Since you’re headed to Japan, I’ll describe this one as a little haiku. Interesting and pleasant enough to leave an impression of images in my mind as different instruments come and go, but not enough for me to really analyze a universal meaning from it I think.
Though, I think the first 8 notes(2 chords) introduces what is needed to know the theme of this piece. You outline a B-flat major 7 chord in a way that allows the reverb to carry the d minor from within it since the root of the chord is not it's lowest tone. Then you outline the F Major with that lingering B-flat starting the motif of the second line. If those two notes can be telling, “A” and B-flat, semi-tones in melodies often illicit sadness, but because that’s within the context of two major chords, I would say the title of the piece is describing a sense of trying to hide it. Even the two semi-toned notes in the beginning can be heard in two chords when you have the haunting chant at 39-42 seconds. When the chord resolves to that C minor, my soul melts. It’s a feeling I would describe as a nostalgic pain that has been felt universally for centuries as it cannot be explained. Perhaps the sliding tones downward can mimic the cries of a mother losing their child and this has been engrained in our bones from the beginning of time.
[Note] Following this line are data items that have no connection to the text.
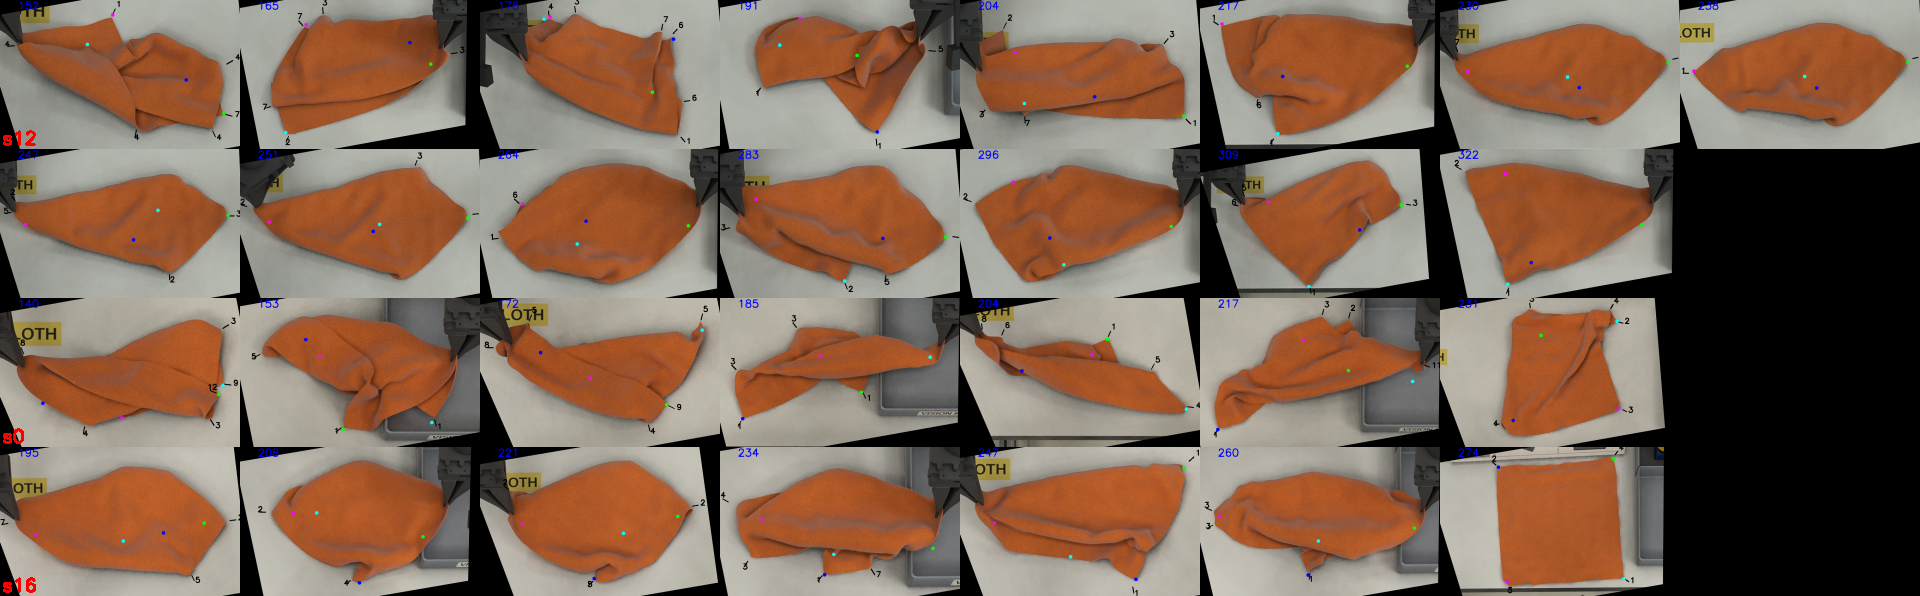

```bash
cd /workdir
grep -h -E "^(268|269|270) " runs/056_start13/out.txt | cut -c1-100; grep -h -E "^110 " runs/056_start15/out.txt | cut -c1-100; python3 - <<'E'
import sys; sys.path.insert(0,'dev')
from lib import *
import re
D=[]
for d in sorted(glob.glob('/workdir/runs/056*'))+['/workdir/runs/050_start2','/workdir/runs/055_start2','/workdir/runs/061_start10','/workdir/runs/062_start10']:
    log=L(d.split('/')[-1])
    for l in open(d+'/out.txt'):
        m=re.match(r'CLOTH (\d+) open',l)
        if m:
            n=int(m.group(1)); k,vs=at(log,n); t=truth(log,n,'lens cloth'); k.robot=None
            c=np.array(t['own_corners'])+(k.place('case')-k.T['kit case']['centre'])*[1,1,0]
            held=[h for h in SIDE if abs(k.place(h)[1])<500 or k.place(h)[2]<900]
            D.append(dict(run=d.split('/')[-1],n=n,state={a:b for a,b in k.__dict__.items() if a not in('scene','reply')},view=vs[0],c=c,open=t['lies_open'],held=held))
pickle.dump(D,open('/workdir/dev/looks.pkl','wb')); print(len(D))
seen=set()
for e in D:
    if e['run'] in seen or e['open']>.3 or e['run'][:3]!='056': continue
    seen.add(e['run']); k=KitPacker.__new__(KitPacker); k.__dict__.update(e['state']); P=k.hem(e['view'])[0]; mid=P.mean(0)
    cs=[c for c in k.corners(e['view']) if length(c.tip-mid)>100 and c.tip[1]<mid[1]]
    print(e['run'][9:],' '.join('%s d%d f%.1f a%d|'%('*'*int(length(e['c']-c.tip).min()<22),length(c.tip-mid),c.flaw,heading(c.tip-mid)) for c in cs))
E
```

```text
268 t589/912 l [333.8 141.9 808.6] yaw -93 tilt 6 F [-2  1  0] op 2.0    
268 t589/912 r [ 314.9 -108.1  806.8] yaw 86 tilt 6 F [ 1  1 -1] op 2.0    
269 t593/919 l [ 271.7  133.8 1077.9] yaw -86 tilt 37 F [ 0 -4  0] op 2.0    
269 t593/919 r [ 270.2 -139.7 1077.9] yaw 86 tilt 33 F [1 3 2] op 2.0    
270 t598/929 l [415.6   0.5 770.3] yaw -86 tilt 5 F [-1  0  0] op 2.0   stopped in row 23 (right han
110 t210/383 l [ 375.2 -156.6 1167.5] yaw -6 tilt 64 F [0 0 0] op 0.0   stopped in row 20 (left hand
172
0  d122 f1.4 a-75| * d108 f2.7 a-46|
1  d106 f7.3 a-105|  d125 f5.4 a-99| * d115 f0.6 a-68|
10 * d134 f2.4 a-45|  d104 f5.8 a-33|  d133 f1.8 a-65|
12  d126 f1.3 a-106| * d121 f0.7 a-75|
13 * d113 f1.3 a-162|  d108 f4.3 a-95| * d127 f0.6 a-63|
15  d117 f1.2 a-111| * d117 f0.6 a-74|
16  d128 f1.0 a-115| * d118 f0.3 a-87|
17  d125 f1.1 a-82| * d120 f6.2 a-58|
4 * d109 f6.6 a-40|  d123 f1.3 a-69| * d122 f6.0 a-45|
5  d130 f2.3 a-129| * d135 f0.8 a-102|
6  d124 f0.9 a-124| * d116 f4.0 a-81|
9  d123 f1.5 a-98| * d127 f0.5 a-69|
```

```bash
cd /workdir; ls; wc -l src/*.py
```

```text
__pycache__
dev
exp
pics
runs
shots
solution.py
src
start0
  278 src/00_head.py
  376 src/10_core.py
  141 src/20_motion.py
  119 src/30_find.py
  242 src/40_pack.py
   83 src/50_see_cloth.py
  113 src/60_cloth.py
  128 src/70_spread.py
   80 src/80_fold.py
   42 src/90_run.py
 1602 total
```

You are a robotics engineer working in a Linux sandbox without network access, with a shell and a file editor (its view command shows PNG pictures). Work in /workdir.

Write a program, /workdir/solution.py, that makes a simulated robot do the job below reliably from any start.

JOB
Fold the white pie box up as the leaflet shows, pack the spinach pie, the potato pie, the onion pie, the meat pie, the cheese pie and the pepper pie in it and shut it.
Whatever it may be, hiding the light seems to be the therapeutic thing to do at first. I can just listen to the opening 4 notes over and over, and appreciate your choice of arranging them. Sure the timbre of that sound helps, but there’s something simplistically beautiful in arranging a sound that states optimism and caution in the beginning of a track that later becomes filled with intrigue, awe, and sadness.
However, I do get a sense of airiness and light toward the end of it, but the title is “Hide the Light.” Well, the silliness of doing such a thing is comparable to harvesting water in our grips in the hopes that no drop will fall. Even if one could shut themselves away from the light outside, and to keep ourselves from volatilizing, this track can remind us that the light will not cease to permeate from within until our final breath.
Well, truly in the spirit of an haiku, one can simply enjoy three little lines upon first reading, or one can meditate on something deeper in between them. Thank you for it.
It would be nice have you two for tea or coffee sometime.